During its August meeting, the European Medicines Agency’s (EMA) Pharmacovigilance Risk Assessment Committee (PRAC) concluded 2 referrals and approved the list of participants and agenda for the planned public hearing on valproate. No new procedures were initiated at the meeting.
EU referral procedures for safety reasons – urgent EU procedures:
• Newly triggered procedures – None
• Ongoing procedures – None
• Procedures for Finalisation – None
• Planned public hearings – None
EU referral procedures for safety reasons – other EU referral procedures:
• Newly triggered procedures: None
• Ongoing procedures:
• Article-31 referral: Retinoid containing medicinal products – PRAC continued its assessment
• Article-31 referral: Quinolone and fluoroquinolone containing medicinal products – PRAC continued its assessment of liver safety
• Article-31 referral: Zinbryta – PRAC continued its evaluation
• Article-31 referral: Valproate and related substances – PRAC approved a list of participants and agenda for the public hearing due to take place on 26 September.

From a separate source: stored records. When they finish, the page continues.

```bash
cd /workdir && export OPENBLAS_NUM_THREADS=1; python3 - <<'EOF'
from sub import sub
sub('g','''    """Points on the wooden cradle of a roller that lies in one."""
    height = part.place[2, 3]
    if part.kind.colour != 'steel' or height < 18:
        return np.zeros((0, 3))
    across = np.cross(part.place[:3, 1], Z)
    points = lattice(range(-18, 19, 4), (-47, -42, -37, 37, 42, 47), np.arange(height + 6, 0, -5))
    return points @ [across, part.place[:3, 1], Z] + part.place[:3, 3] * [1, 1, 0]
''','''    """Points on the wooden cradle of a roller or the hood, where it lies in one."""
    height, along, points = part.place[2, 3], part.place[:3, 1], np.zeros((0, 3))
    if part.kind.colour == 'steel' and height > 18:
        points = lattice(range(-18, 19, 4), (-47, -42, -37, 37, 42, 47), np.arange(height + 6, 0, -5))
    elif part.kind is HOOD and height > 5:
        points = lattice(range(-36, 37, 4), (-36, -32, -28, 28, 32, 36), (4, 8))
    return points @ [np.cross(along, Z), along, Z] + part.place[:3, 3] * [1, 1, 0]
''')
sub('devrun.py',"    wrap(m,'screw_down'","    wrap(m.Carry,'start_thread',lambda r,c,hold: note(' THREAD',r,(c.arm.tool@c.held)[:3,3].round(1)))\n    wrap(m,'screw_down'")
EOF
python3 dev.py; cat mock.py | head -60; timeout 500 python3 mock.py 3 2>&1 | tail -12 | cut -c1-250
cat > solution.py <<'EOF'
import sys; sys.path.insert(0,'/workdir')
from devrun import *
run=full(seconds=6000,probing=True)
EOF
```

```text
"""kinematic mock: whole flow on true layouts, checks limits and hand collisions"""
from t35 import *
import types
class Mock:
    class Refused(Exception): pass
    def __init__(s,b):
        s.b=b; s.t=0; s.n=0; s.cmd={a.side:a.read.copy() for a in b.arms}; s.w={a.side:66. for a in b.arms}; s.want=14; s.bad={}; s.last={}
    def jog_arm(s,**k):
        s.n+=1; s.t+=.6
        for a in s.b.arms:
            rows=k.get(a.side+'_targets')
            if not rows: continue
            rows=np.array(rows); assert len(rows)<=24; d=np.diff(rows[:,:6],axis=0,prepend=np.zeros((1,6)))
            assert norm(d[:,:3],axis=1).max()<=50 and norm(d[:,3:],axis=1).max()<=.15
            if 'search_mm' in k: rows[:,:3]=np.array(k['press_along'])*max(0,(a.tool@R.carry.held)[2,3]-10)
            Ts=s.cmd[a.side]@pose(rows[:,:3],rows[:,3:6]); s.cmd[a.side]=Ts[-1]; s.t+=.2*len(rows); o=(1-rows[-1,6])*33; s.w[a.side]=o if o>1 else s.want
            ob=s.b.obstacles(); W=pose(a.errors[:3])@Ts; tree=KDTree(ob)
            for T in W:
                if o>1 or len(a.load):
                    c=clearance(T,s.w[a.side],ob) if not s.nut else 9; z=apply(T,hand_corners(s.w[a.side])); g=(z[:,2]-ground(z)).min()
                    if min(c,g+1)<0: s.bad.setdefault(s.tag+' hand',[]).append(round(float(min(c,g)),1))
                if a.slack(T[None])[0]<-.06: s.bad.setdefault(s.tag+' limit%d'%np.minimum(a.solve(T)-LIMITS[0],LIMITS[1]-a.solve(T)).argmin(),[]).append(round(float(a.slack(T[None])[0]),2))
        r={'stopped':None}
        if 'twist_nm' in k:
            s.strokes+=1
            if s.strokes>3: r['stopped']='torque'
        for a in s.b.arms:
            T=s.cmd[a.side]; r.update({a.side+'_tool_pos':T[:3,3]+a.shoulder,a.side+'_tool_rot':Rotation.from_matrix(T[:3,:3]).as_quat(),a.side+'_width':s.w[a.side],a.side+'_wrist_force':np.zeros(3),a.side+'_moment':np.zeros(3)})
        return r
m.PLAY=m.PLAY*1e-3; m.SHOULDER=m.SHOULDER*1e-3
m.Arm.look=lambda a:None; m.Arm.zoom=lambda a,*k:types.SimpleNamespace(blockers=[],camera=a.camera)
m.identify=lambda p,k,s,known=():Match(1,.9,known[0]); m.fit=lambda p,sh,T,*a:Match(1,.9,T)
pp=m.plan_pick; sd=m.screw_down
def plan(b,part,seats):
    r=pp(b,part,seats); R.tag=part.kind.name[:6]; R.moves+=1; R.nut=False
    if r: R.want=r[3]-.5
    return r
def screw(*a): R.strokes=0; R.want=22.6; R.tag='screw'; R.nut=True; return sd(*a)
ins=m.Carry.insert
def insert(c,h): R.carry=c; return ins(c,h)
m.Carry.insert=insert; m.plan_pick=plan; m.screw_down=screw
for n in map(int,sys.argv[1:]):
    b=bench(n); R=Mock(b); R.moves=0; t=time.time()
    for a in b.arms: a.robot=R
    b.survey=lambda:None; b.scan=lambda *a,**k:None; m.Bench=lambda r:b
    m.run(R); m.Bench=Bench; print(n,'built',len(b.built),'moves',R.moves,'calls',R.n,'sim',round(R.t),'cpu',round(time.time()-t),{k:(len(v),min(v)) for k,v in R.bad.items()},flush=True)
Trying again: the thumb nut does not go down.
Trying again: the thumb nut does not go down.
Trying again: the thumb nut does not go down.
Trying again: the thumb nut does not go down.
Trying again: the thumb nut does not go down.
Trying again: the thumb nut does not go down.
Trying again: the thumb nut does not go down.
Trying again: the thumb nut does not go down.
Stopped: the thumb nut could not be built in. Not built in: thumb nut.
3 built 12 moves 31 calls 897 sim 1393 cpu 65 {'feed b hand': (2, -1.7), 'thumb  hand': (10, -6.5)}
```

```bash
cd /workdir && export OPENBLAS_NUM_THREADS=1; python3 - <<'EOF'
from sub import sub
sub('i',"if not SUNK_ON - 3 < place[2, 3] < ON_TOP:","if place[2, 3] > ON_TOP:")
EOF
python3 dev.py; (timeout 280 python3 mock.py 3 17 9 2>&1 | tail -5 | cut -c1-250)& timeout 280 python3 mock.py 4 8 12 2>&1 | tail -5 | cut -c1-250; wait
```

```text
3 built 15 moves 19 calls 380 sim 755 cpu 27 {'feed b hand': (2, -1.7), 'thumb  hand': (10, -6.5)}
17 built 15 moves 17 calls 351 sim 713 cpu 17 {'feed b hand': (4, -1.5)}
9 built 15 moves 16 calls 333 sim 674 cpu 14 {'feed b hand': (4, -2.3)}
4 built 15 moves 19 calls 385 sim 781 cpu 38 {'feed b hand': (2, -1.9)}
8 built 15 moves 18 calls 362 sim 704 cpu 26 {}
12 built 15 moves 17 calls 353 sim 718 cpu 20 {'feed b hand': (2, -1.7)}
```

Procedures for finalisation:
• Article-31 referral: Factor VIII – following a re-examination, PRAC confirmed its May 2017 decision that there is no clear and consistent evidence of a difference in the incidence of inhibitor development between the two classes of factor VIII medicines used to treat haemophilia A; those derived from plasma and those produced from recombinant DNA technology.
• Article-31 referral: Paracetamol-modified release – PRAC has recommended paracetamol modified – or prolonged-release paracetamol products should be withdrawn from the market. The decision was taken in view of the difficulties in managing overdose in patients. After review of published data, PRAC confirmed the modified-release paracetamol tablets had a favourable benefit-risk profile. However, in cases of overdose the usual procedures developed for immediate-release paracetamol tablets were deemed to be unacceptable for modified-release tablets. This is due to the complex mechanism of drug release in the body. As a precaution, PRAC recommended suspension of the marketing authorisation for the prolonged-release or modified-release paracetamol products.
• Planned Public Hearings: PRAC approved the list of participants and agenda for the public hearing that will take place on 26 September for evaluation of valproate and related substances.
• Article 5(3) of Regulation (EC) No 726/2004: None.